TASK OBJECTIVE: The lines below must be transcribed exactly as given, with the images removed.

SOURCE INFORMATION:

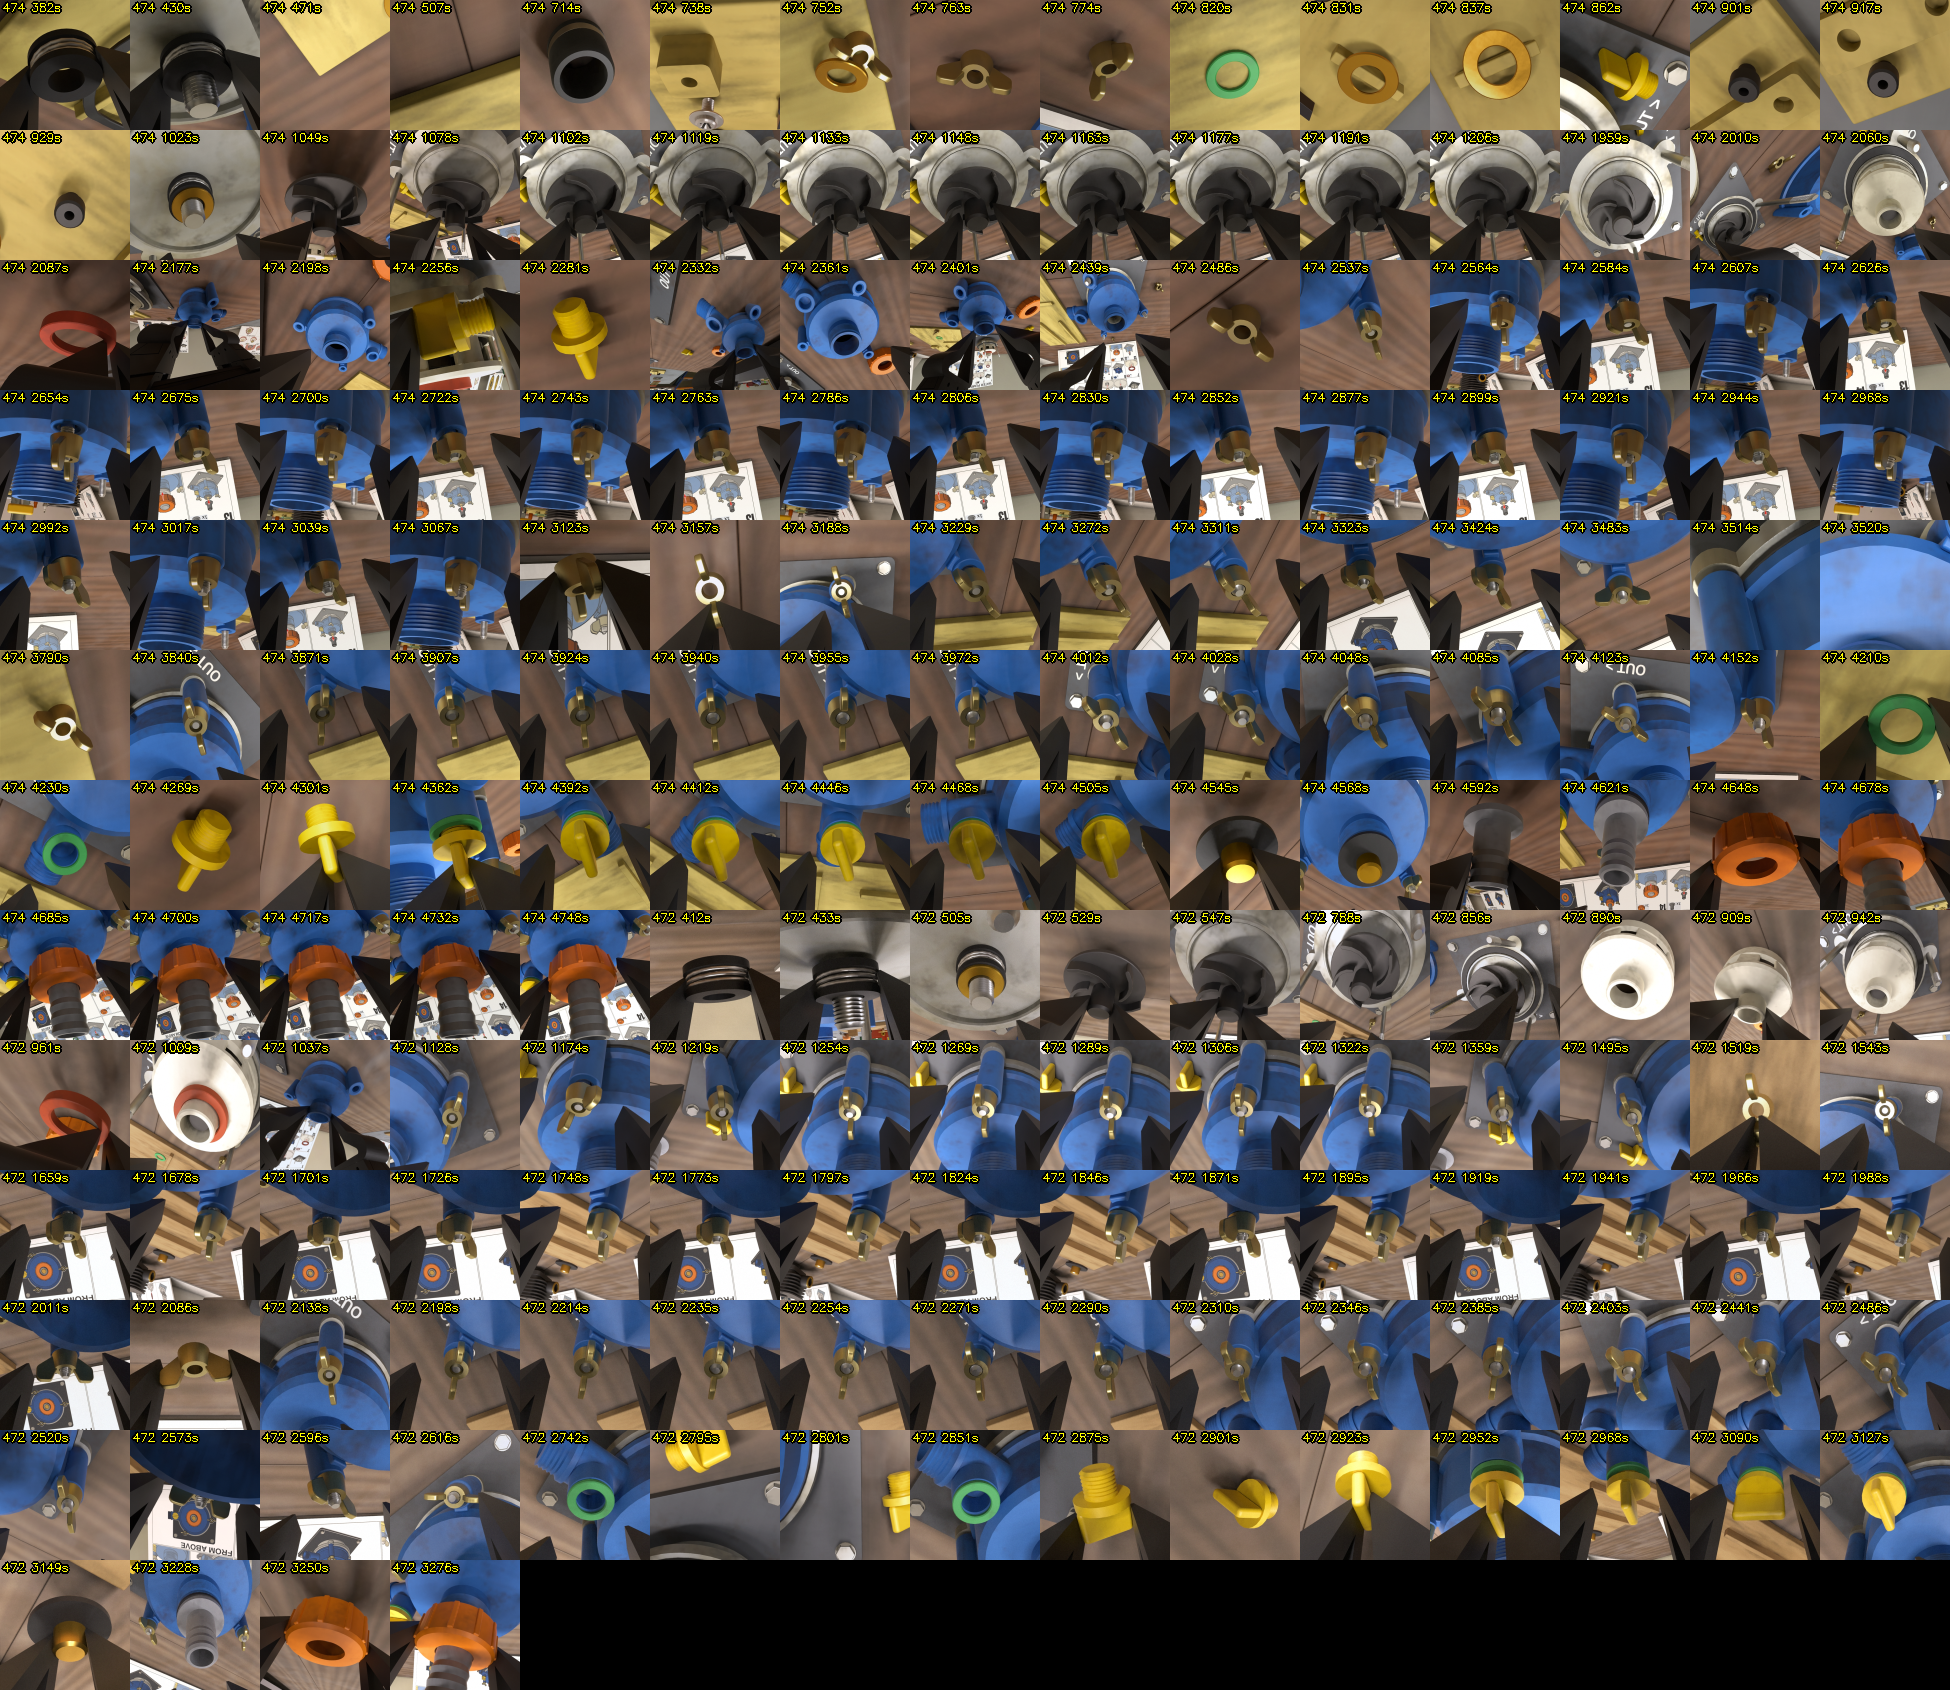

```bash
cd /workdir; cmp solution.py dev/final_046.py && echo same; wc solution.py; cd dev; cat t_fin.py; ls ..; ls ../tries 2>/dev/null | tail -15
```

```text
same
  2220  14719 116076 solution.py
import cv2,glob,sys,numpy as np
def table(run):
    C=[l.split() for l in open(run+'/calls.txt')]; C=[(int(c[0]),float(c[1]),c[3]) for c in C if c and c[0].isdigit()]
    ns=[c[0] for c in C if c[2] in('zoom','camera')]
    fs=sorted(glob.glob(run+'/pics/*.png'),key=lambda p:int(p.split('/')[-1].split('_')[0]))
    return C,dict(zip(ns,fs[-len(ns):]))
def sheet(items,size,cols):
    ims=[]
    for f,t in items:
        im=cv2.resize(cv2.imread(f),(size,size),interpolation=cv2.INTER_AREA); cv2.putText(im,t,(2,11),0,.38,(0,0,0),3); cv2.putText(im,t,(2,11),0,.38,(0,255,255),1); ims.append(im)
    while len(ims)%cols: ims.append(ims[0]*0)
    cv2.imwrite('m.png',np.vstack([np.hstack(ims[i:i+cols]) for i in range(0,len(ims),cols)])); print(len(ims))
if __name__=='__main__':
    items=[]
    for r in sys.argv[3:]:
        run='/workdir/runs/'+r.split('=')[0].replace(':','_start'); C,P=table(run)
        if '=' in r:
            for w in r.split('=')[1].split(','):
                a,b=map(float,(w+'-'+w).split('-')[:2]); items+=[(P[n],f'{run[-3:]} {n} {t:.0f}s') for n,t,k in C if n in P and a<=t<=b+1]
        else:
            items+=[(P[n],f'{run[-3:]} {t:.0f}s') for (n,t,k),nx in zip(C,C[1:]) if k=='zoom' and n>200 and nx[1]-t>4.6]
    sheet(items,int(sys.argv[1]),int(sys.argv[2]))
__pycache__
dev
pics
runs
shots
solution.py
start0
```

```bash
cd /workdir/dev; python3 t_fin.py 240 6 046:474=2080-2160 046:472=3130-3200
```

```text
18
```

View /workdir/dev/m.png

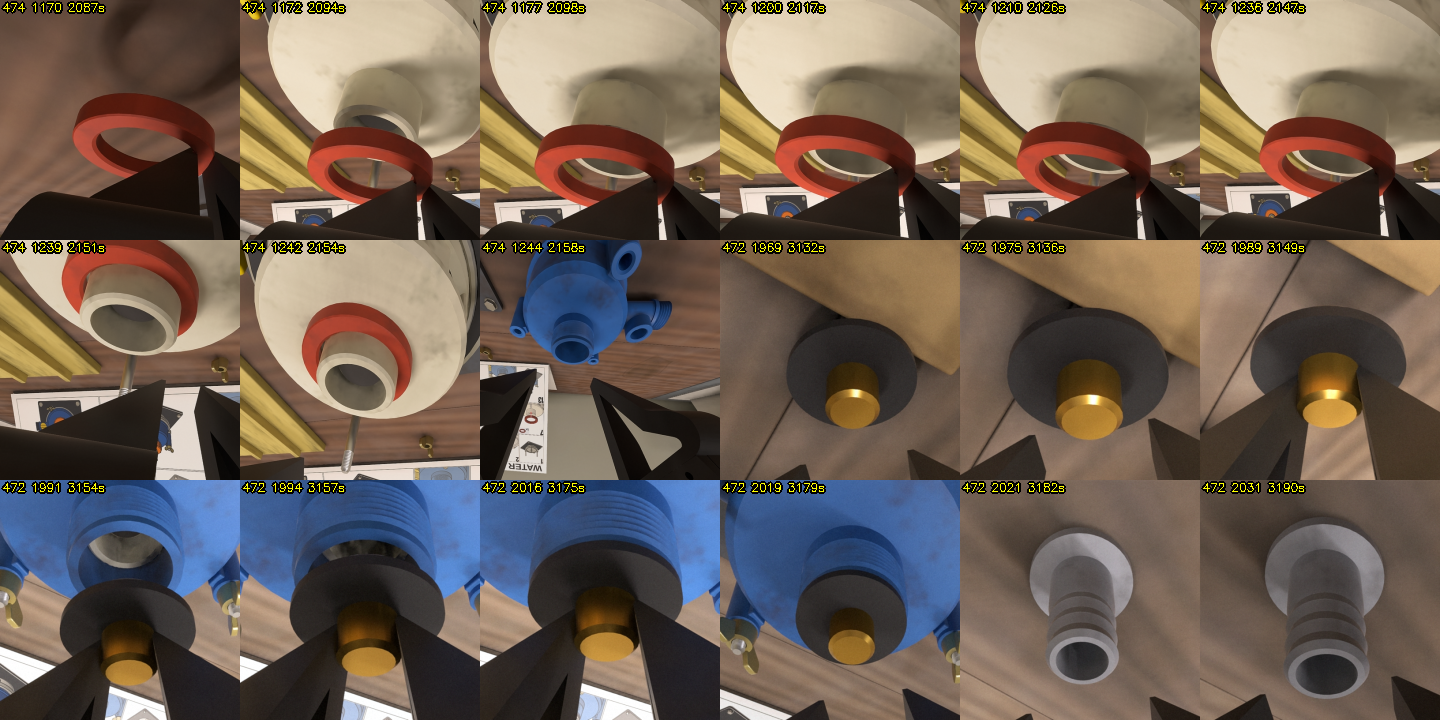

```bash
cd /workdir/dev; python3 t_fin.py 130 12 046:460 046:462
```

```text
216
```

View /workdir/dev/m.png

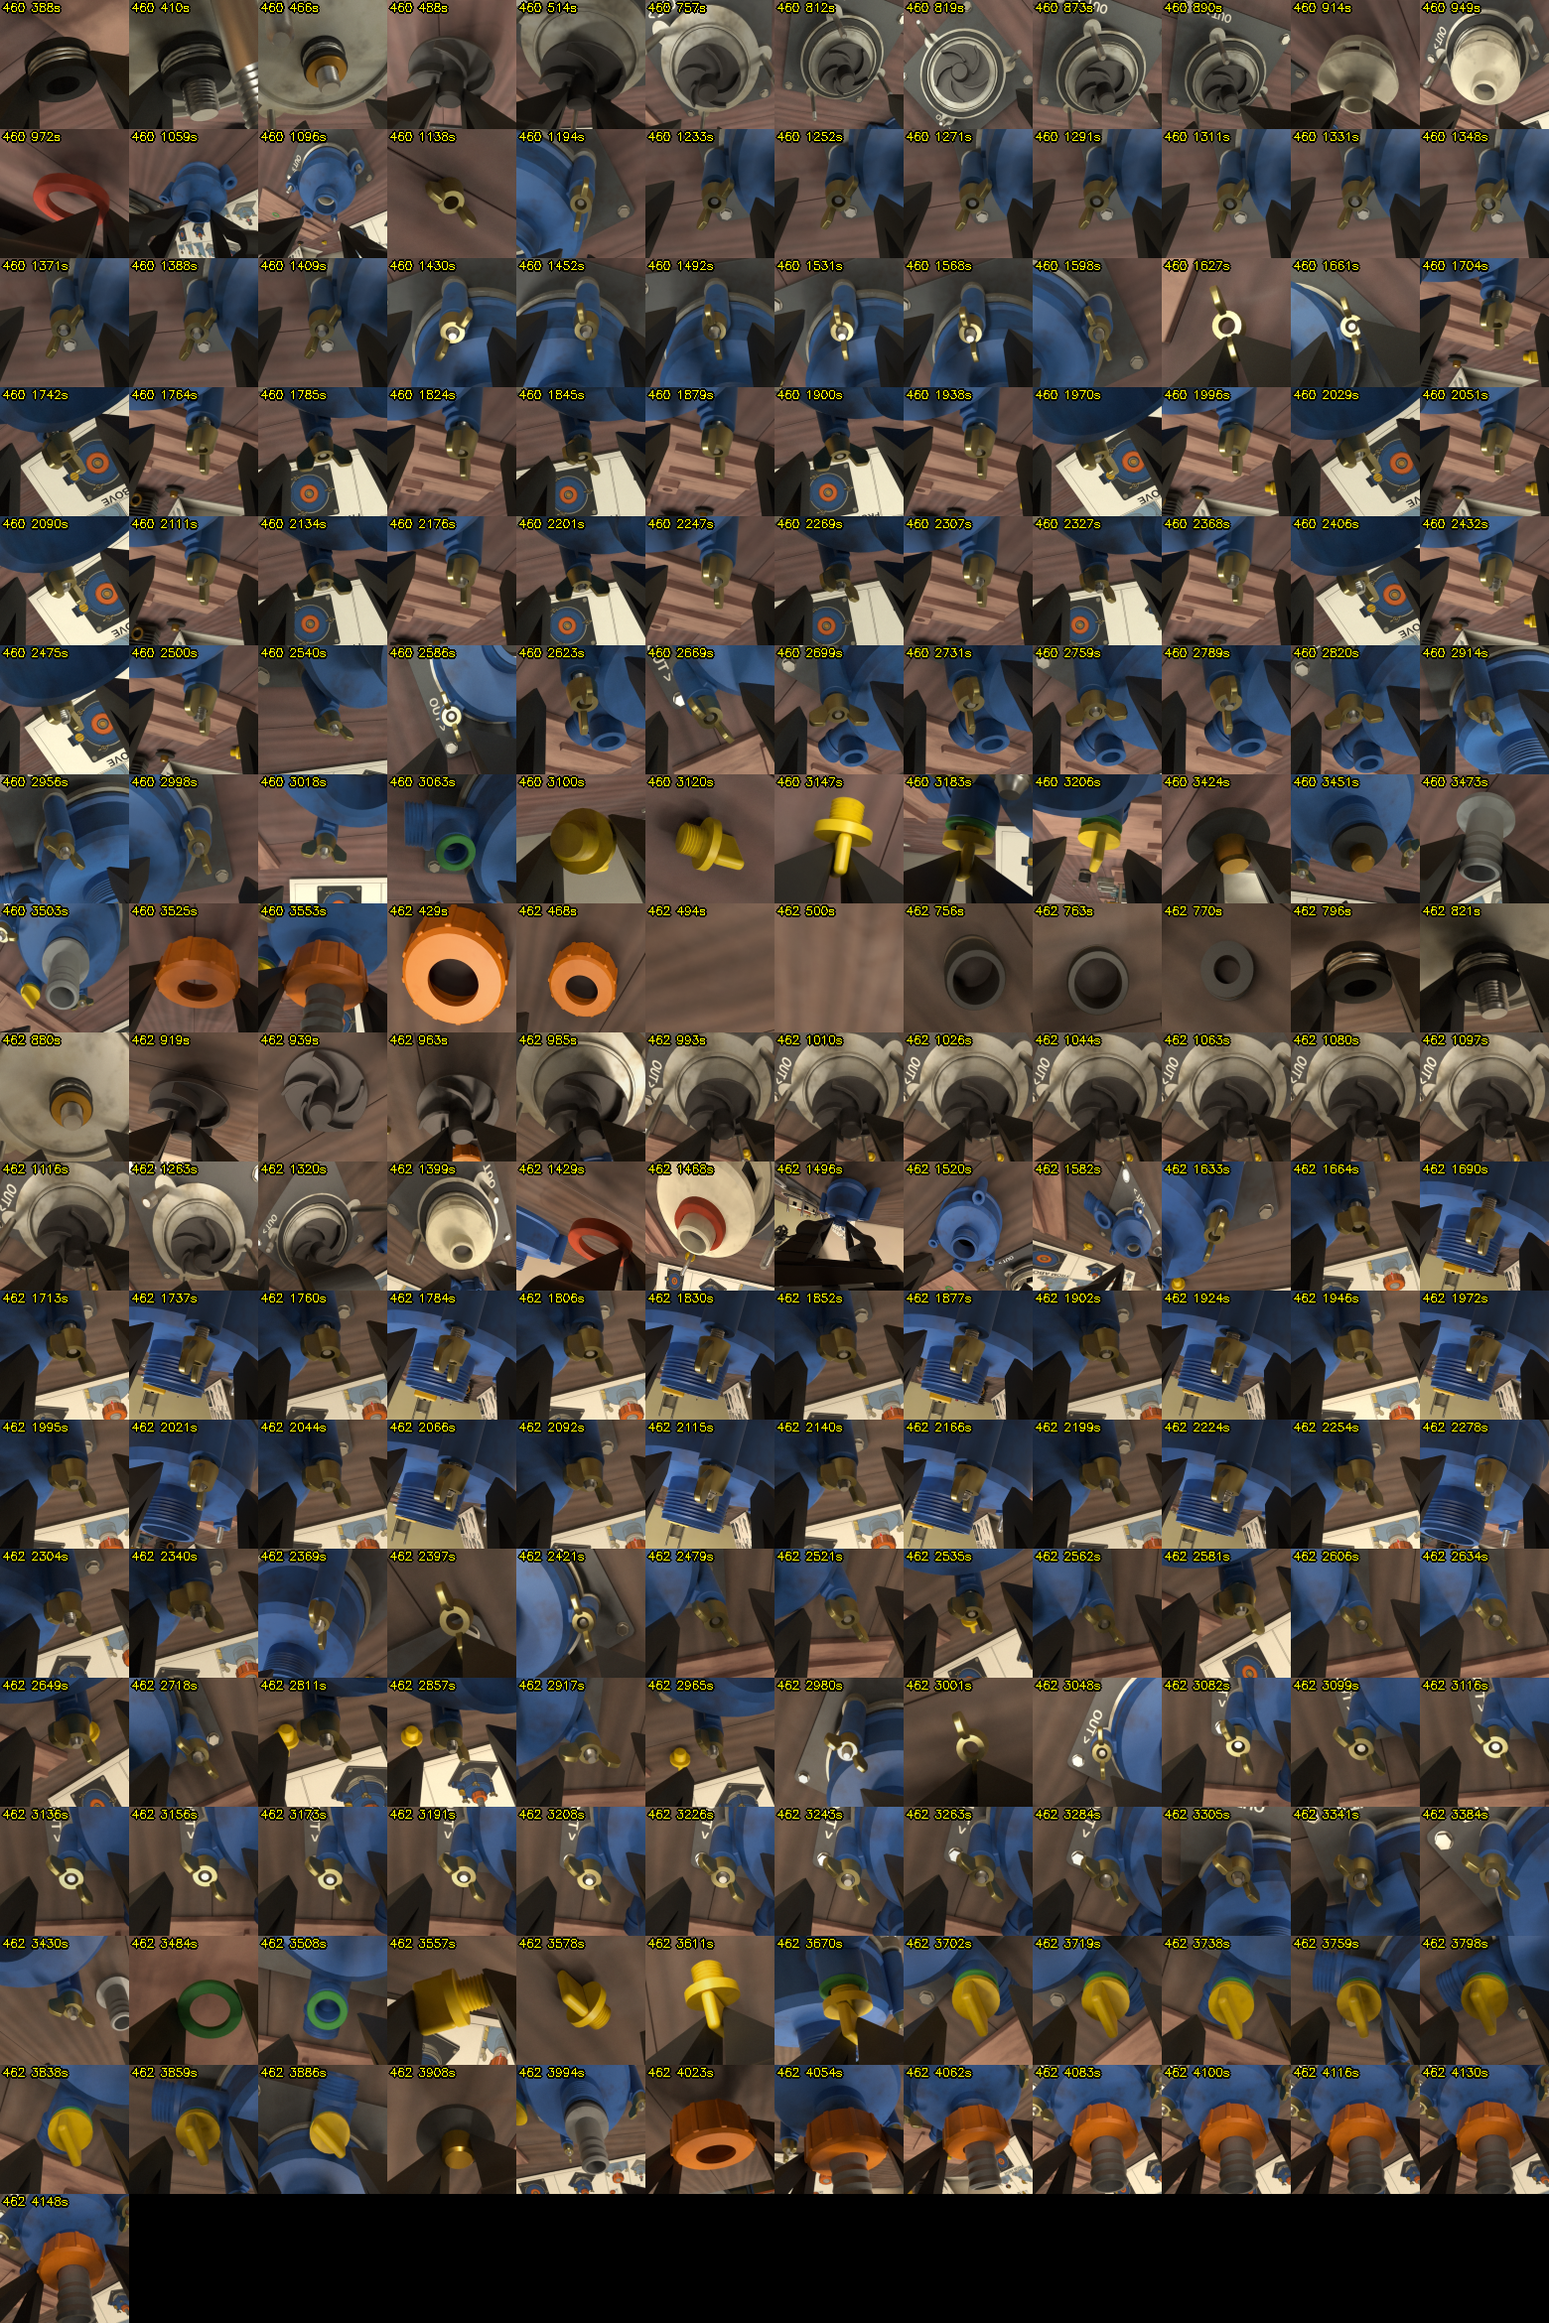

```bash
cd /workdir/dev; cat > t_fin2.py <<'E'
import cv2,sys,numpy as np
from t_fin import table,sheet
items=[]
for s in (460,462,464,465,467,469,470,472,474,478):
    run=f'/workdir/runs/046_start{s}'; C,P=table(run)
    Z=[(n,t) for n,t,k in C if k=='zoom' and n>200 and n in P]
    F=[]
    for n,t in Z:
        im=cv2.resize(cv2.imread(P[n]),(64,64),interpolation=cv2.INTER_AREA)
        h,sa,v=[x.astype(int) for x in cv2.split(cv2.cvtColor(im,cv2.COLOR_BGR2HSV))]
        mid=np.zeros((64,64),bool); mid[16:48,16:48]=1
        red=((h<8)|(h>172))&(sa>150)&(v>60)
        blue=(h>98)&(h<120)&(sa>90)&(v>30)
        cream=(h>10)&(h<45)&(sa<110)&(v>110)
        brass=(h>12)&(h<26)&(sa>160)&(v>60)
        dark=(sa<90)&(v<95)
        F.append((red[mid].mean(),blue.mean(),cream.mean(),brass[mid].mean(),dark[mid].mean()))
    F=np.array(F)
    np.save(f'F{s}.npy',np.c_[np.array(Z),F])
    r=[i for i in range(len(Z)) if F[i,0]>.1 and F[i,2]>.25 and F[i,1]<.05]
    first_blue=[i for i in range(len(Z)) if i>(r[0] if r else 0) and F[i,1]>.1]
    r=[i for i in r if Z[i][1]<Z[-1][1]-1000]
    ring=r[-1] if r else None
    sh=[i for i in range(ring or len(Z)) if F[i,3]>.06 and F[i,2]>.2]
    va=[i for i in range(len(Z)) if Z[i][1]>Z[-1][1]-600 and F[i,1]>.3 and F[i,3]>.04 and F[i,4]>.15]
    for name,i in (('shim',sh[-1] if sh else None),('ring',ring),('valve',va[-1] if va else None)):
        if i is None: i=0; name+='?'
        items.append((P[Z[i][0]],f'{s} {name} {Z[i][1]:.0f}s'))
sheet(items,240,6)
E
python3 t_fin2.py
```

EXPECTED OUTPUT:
```bash
cd /workdir; cmp solution.py dev/final_046.py && echo same; wc solution.py; cd dev; cat t_fin.py; ls ..; ls ../tries 2>/dev/null | tail -15
```

```text
same
  2220  14719 116076 solution.py
import cv2,glob,sys,numpy as np
def table(run):
    C=[l.split() for l in open(run+'/calls.txt')]; C=[(int(c[0]),float(c[1]),c[3]) for c in C if c and c[0].isdigit()]
    ns=[c[0] for c in C if c[2] in('zoom','camera')]
    fs=sorted(glob.glob(run+'/pics/*.png'),key=lambda p:int(p.split('/')[-1].split('_')[0]))
    return C,dict(zip(ns,fs[-len(ns):]))
def sheet(items,size,cols):
    ims=[]
    for f,t in items:
        im=cv2.resize(cv2.imread(f),(size,size),interpolation=cv2.INTER_AREA); cv2.putText(im,t,(2,11),0,.38,(0,0,0),3); cv2.putText(im,t,(2,11),0,.38,(0,255,255),1); ims.append(im)
    while len(ims)%cols: ims.append(ims[0]*0)
    cv2.imwrite('m.png',np.vstack([np.hstack(ims[i:i+cols]) for i in range(0,len(ims),cols)])); print(len(ims))
if __name__=='__main__':
    items=[]
    for r in sys.argv[3:]:
        run='/workdir/runs/'+r.split('=')[0].replace(':','_start'); C,P=table(run)
        if '=' in r:
            for w in r.split('=')[1].split(','):
                a,b=map(float,(w+'-'+w).split('-')[:2]); items+=[(P[n],f'{run[-3:]} {n} {t:.0f}s') for n,t,k in C if n in P and a<=t<=b+1]
        else:
            items+=[(P[n],f'{run[-3:]} {t:.0f}s') for (n,t,k),nx in zip(C,C[1:]) if k=='zoom' and n>200 and nx[1]-t>4.6]
    sheet(items,int(sys.argv[1]),int(sys.argv[2]))
__pycache__
dev
pics
runs
shots
solution.py
start0
```

```bash
cd /workdir/dev; python3 t_fin.py 240 6 046:474=2080-2160 046:472=3130-3200
```

```text
18
```

View /workdir/dev/m.png


```bash
cd /workdir/dev; python3 t_fin.py 130 12 046:460 046:462
```

```text
216
```

View /workdir/dev/m.png


```bash
cd /workdir/dev; cat > t_fin2.py <<'E'
import cv2,sys,numpy as np
from t_fin import table,sheet
items=[]
for s in (460,462,464,465,467,469,470,472,474,478):
    run=f'/workdir/runs/046_start{s}'; C,P=table(run)
    Z=[(n,t) for n,t,k in C if k=='zoom' and n>200 and n in P]
    F=[]
    for n,t in Z:
        im=cv2.resize(cv2.imread(P[n]),(64,64),interpolation=cv2.INTER_AREA)
        h,sa,v=[x.astype(int) for x in cv2.split(cv2.cvtColor(im,cv2.COLOR_BGR2HSV))]
        mid=np.zeros((64,64),bool); mid[16:48,16:48]=1
        red=((h<8)|(h>172))&(sa>150)&(v>60)
        blue=(h>98)&(h<120)&(sa>90)&(v>30)
        cream=(h>10)&(h<45)&(sa<110)&(v>110)
        brass=(h>12)&(h<26)&(sa>160)&(v>60)
        dark=(sa<90)&(v<95)
        F.append((red[mid].mean(),blue.mean(),cream.mean(),brass[mid].mean(),dark[mid].mean()))
    F=np.array(F)
    np.save(f'F{s}.npy',np.c_[np.array(Z),F])
    r=[i for i in range(len(Z)) if F[i,0]>.1 and F[i,2]>.25 and F[i,1]<.05]
    first_blue=[i for i in range(len(Z)) if i>(r[0] if r else 0) and F[i,1]>.1]
    r=[i for i in r if Z[i][1]<Z[-1][1]-1000]
    ring=r[-1] if r else None
    sh=[i for i in range(ring or len(Z)) if F[i,3]>.06 and F[i,2]>.2]
    va=[i for i in range(len(Z)) if Z[i][1]>Z[-1][1]-600 and F[i,1]>.3 and F[i,3]>.04 and F[i,4]>.15]
    for name,i in (('shim',sh[-1] if sh else None),('ring',ring),('valve',va[-1] if va else None)):
        if i is None: i=0; name+='?'
        items.append((P[Z[i][0]],f'{s} {name} {Z[i][1]:.0f}s'))
sheet(items,240,6)
E
python3 t_fin2.py
```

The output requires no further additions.